Mucho ruido

Los discursos de los aspirantes a la Presidencia se han centrado, como se esperaba, en la descalificación mutua y en el discurso de siempre: todos dicen que combatirán la corrupción, la inseguridad y la pobreza; todos ofrecen hacer de México un país próspero, de primer mundo.

Es el discurso de siempre, el políticamente correcto, conformista, actualizado sólo por quién lo dice o por el contexto en que se dice.

Es una retórica que nuevamente hace a un lado el hartazgo social ante la palabrería hueca que hace alusión a los problemas añejos.
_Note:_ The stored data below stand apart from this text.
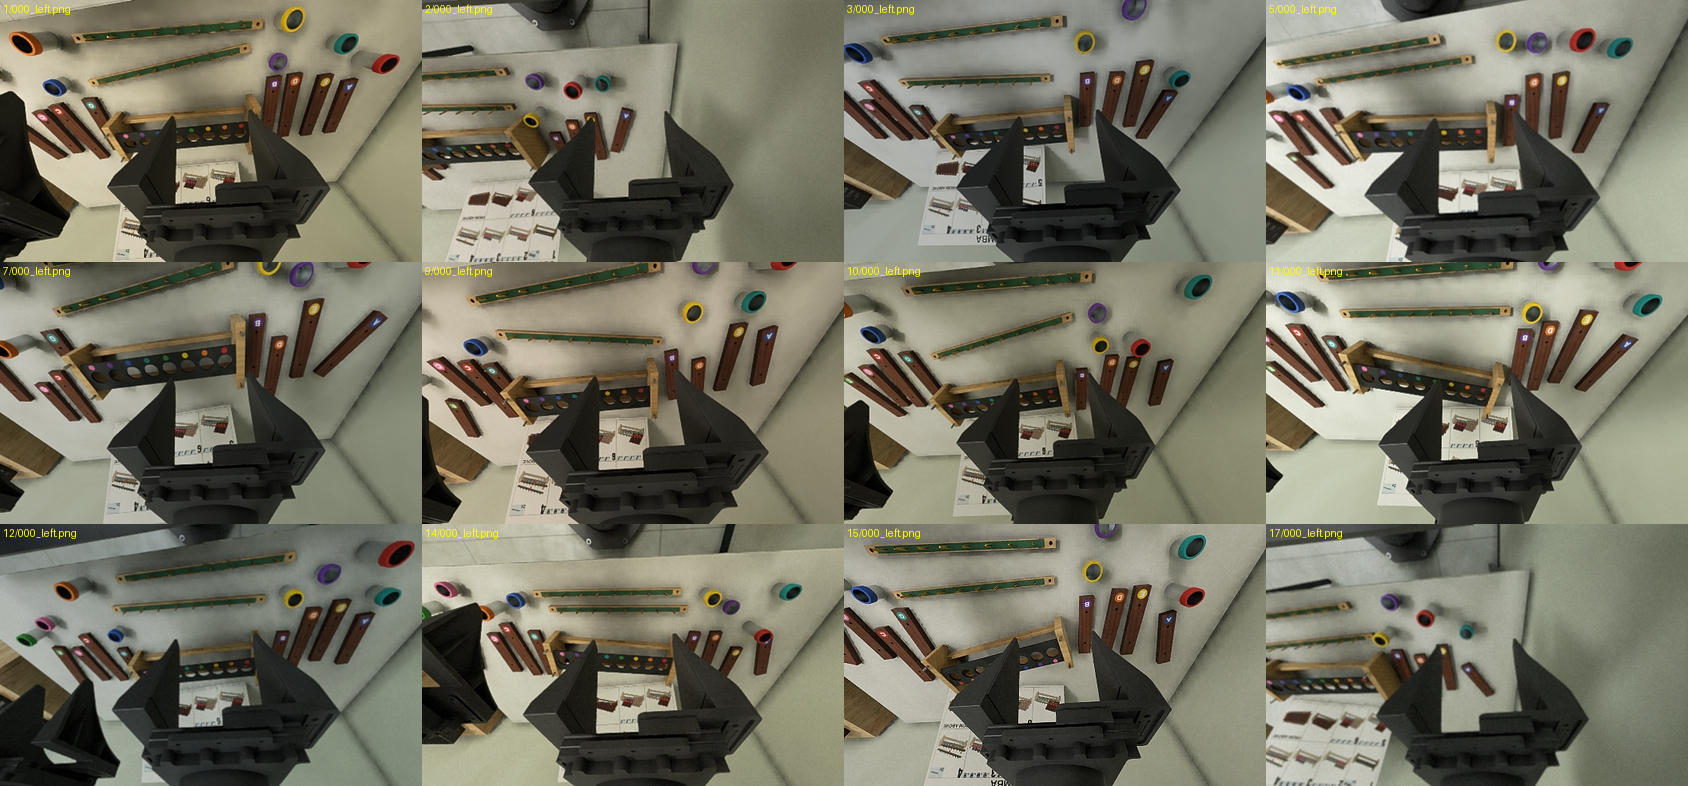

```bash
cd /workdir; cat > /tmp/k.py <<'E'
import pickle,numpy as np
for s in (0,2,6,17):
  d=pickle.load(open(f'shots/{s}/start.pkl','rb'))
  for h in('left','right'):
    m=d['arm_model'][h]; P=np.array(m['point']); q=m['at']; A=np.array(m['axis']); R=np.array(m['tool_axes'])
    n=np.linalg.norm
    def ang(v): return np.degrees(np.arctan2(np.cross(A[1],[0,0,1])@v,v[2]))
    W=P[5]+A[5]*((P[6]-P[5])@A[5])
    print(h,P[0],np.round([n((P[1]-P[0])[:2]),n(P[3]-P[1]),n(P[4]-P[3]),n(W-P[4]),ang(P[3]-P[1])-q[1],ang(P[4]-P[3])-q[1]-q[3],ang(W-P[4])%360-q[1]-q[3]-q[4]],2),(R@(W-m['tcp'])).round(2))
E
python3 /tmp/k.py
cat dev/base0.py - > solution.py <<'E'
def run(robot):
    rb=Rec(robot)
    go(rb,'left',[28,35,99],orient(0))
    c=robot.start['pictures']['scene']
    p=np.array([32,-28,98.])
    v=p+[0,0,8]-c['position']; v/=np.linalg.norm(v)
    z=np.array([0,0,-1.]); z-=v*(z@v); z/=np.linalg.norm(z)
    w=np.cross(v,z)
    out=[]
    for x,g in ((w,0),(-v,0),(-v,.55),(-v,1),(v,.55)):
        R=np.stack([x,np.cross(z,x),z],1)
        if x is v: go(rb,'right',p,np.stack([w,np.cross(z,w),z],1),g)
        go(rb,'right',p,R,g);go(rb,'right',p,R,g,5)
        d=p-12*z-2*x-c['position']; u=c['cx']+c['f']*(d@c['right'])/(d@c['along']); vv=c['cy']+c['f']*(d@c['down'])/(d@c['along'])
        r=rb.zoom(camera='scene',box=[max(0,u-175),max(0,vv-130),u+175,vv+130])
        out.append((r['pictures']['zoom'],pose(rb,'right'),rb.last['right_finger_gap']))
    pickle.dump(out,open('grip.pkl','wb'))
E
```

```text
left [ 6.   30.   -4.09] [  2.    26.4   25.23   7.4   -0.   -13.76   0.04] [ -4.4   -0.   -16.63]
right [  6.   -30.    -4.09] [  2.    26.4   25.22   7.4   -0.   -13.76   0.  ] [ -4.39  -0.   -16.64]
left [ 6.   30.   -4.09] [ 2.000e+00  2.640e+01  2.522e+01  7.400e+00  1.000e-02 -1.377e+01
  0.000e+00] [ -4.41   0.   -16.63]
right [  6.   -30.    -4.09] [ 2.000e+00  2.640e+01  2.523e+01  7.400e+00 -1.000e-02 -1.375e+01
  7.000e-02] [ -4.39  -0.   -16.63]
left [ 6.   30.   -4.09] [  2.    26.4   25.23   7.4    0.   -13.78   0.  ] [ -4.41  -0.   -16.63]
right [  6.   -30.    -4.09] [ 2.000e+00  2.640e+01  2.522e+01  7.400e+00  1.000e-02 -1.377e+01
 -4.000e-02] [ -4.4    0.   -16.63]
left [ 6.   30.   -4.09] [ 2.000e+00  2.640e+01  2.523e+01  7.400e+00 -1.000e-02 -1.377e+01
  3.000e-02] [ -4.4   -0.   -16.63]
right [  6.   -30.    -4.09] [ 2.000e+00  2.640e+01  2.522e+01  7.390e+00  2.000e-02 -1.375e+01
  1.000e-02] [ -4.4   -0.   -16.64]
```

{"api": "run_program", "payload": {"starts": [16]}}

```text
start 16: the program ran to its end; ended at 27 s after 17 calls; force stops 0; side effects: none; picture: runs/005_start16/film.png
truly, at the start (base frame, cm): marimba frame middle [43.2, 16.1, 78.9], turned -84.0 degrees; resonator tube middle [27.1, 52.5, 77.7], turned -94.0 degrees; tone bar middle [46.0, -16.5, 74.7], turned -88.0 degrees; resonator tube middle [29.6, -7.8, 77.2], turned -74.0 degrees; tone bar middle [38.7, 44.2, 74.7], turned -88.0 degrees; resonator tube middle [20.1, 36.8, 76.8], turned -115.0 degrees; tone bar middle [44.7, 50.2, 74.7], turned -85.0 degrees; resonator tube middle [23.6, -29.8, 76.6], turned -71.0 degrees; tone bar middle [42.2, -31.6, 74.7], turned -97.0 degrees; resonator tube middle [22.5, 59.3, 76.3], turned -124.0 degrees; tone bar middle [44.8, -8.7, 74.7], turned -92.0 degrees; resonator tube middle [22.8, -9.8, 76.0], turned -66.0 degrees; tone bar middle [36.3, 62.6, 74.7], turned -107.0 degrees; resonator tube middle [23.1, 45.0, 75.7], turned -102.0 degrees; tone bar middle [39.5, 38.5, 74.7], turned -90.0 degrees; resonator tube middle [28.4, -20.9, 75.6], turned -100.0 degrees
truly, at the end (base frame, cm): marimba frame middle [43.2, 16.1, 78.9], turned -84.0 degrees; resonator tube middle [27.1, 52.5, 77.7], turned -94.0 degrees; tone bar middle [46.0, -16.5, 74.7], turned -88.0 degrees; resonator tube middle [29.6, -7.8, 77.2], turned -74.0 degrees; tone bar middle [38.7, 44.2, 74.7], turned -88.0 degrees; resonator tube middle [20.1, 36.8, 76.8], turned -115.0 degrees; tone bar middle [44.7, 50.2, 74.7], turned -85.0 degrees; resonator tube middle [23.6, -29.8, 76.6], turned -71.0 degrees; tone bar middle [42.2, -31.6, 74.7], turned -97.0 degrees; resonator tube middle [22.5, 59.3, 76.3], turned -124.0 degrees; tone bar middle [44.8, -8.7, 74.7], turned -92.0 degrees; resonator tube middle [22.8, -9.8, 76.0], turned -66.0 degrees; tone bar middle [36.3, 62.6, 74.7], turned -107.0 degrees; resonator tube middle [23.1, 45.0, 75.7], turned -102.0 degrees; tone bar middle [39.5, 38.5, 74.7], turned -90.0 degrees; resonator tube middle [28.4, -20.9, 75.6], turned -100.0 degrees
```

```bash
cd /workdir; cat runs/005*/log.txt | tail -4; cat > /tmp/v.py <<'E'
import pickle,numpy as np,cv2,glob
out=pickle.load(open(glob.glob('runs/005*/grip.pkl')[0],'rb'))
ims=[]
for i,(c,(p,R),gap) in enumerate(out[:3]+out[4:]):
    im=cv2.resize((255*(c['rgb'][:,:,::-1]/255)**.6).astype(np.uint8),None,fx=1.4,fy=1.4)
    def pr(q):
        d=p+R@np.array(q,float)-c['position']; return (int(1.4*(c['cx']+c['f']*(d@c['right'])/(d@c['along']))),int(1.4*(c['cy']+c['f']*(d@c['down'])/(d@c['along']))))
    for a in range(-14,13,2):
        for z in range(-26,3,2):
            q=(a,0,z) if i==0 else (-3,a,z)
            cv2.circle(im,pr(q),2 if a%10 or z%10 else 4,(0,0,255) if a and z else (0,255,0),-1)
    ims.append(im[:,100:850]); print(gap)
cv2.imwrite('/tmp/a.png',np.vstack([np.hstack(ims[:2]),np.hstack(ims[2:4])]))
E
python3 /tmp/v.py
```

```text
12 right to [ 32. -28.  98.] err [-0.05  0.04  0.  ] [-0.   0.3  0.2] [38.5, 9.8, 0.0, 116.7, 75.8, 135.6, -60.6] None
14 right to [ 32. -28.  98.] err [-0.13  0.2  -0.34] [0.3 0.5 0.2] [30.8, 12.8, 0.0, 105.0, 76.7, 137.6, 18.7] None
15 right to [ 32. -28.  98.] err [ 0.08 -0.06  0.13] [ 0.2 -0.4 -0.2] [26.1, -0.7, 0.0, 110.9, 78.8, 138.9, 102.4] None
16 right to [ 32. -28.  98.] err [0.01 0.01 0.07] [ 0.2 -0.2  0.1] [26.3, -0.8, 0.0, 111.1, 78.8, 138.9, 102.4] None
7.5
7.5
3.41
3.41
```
Interesante sería que explicaran por qué desde los puestos por los que han desfilado, ya sea públicos o partidistas, no lograron abatirlos o ya de perdis reducirlos.

Con este esquema, los precandidatos lo único que consiguen tras cada discurso que pronuncian es un cúmulo de preguntas burlonas de las que dan cuenta las redes sociales.

El ejemplo más claro es el de José Antonio Meade Kuribreña. Cuando el aspirante del PRI-PVEM-PVEM habló de la traición de Javier Duarte de Ochoa al prestigio del partido y sostuvo que este ex gobernador no define a los priístas, la respuesta que tuvo en su cuenta de Twitter fue una cascada de fotografías en las que aparecen los dos, sonrientes y muy camaradas.

En Querétaro, habló del rechazo a quienes mienten en su declaración patrimonial y a quienes hacen de la corrupción una forma de vida. Tan sólo una de las respuestas que recibió fue que empiece por investigar a los funcionarios del sexenio.

Meade, aunque lo quieran vender como honorable precandidato ciudadano, representa al PRI y tiene difícil tarea. Lejos de estar acompañado por el prestigio priísta del que habla, con lo que en realidad carga es con la mala reputación de un partido asociado a gobernadores corruptos, a empresas fantasma, a desvío de recursos.

En todo caso tendría que pelearse con el partido y distanciarse del presidente que lo designó, pero sus discursos dicen todo lo contrario: defiende lo indefendible, elude respuestas contundentes y pretende convencer al electorado de que llegará a arreglar problemas que han estado ahí, mientras él formaba parte de dos gabinetes presidenciales.

Ahora bien, ¿qué se ha escuchado de Andrés Manuel López Obrador? El aspirante de Morena dijo en Veracruz que su partido es un referente moral y tiene que cuidar mucho su imagen.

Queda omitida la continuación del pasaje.